Selon le SGIP, 1 386 détenus étaient âgés de plus de 60 ans en 2014.

L’article 92 du Code pénal permet la libération anticipée à partir de 70 ans, sous réserve que la personne soit classée en catégorie de troisième degré.

Une grande partie de ces personnes est détenue à l’infirmerie du centre la majeure partie du temps. Depuis 2012, l’ACAIP réclame un plan qui tienne compte des besoins de ces personnes ainsi que la construction d’installations adaptées[^1] [^2].

[^1]:“Una jubilacion entre rejas” dans El Pais, 12/2012

[^2]:“Instrucción 8/2011. Atención integral para las personas mayores en el medio penitenciario”, ACAIP

Un grand nombre de détenus souffre de maladies ou de troubles mentaux. L’Espagne ne compte que deux établissements pénitentiaires psychiatriques, à Séville et à Alicante. Ceux-ci ne disposent pas d’assez de places pour accueillir toutes les personnes détenues atteintes de troubles mentaux qui devraient en bénéficier. Selon les organisations de défense des droits humains, l’administration pénitentiaire néglige cette catégorie de personnes qui constitue au moins 25 % de la population carcérale espagnole. L’analyse des chiffres officiels montre qu’en moyenne 46 % des admissions dans les infirmeries des établissements pénitentiaires sont dues à une pathologie psychiatrique. 25 000 cas environ ont été recensés au cours des trois dernières années. Le Secrétariat général des Institutions pénitentiaires ne connaît pas exactement le nombre de personnes souffrant de troubles mentaux détenues dans les prisons, le lieu de leur détention ou le nombre de personnes déclarées irresponsables.

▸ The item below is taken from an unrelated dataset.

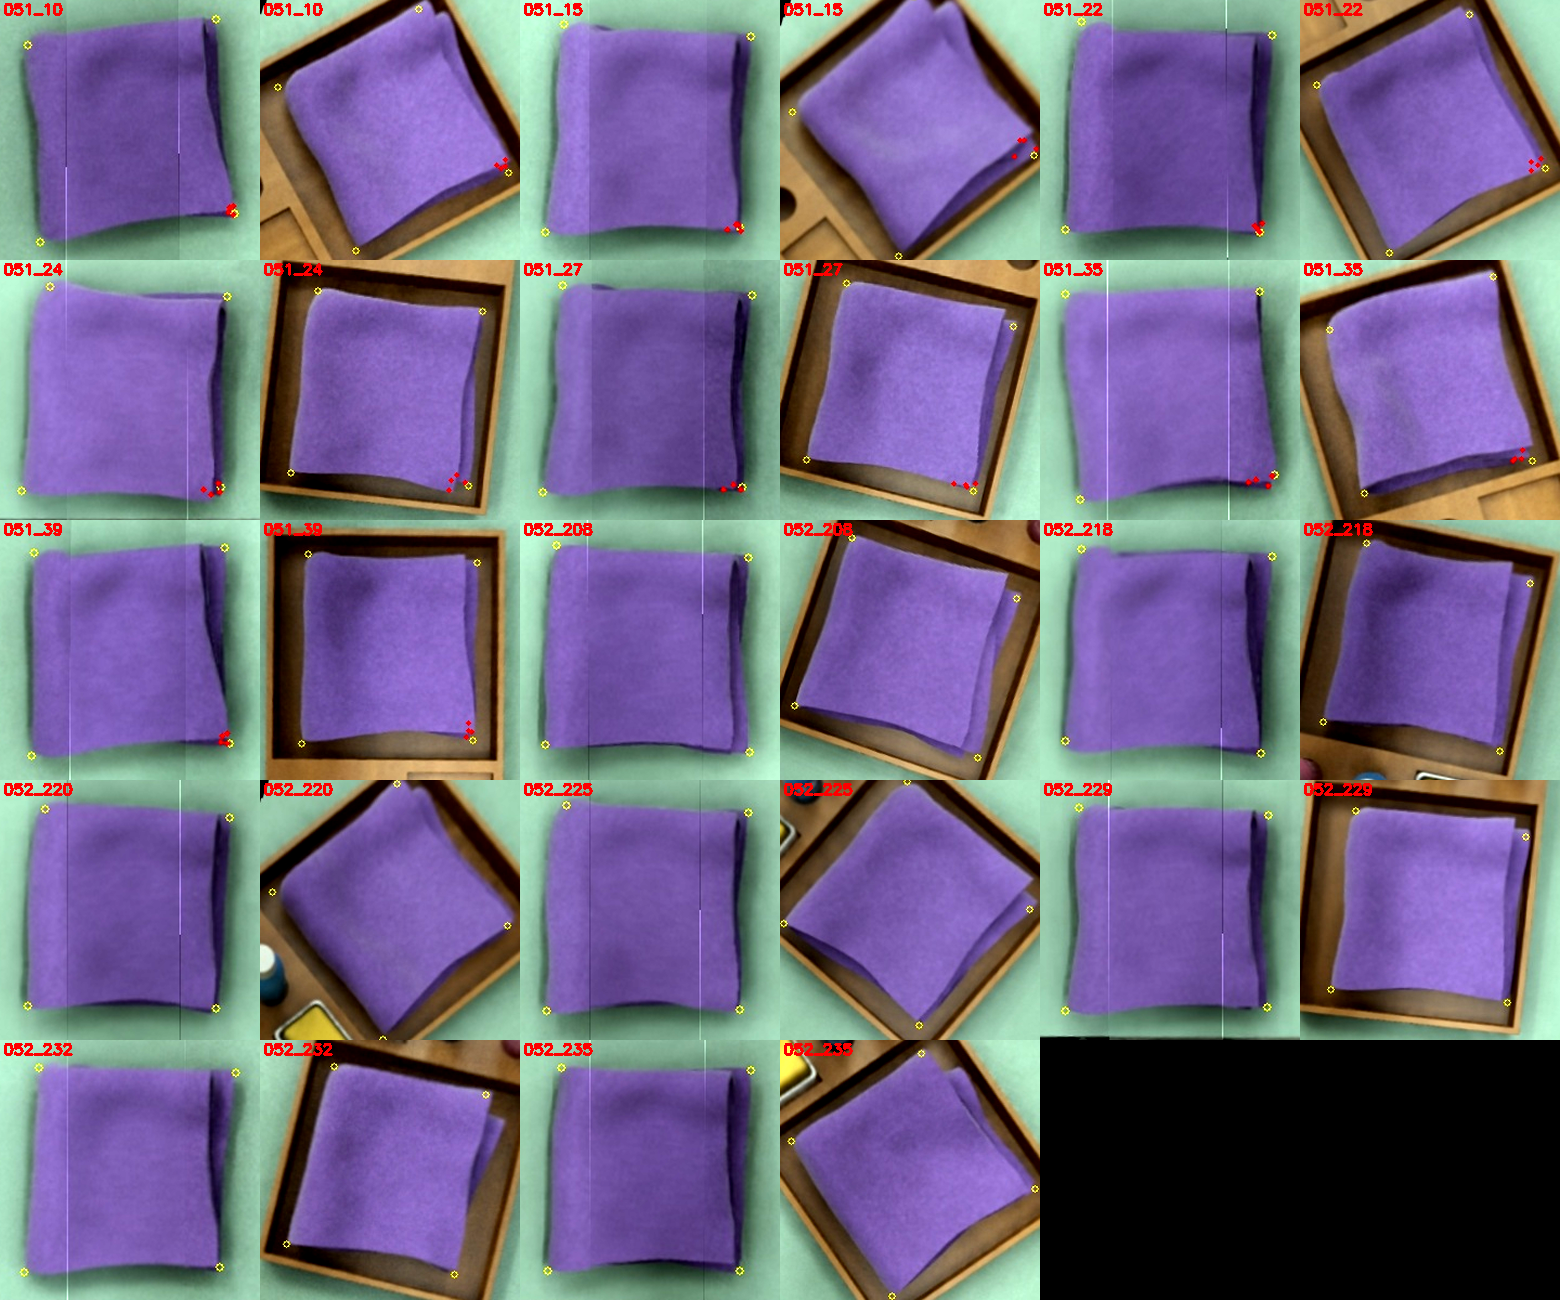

Les personnes souffrant de handicaps physiques importants peuvent être classées en catégorie de troisième degré pour des raisons humanitaires.
Dans son rapport de 2015, la CPDT dénonce le décès de P.M. dans la prison Séville II, après que sa mise en liberté conditionnelle pour maladie grave et incurable eut été refusée. Un cancer du larynx en phase terminale lui avait été diagnostiqué.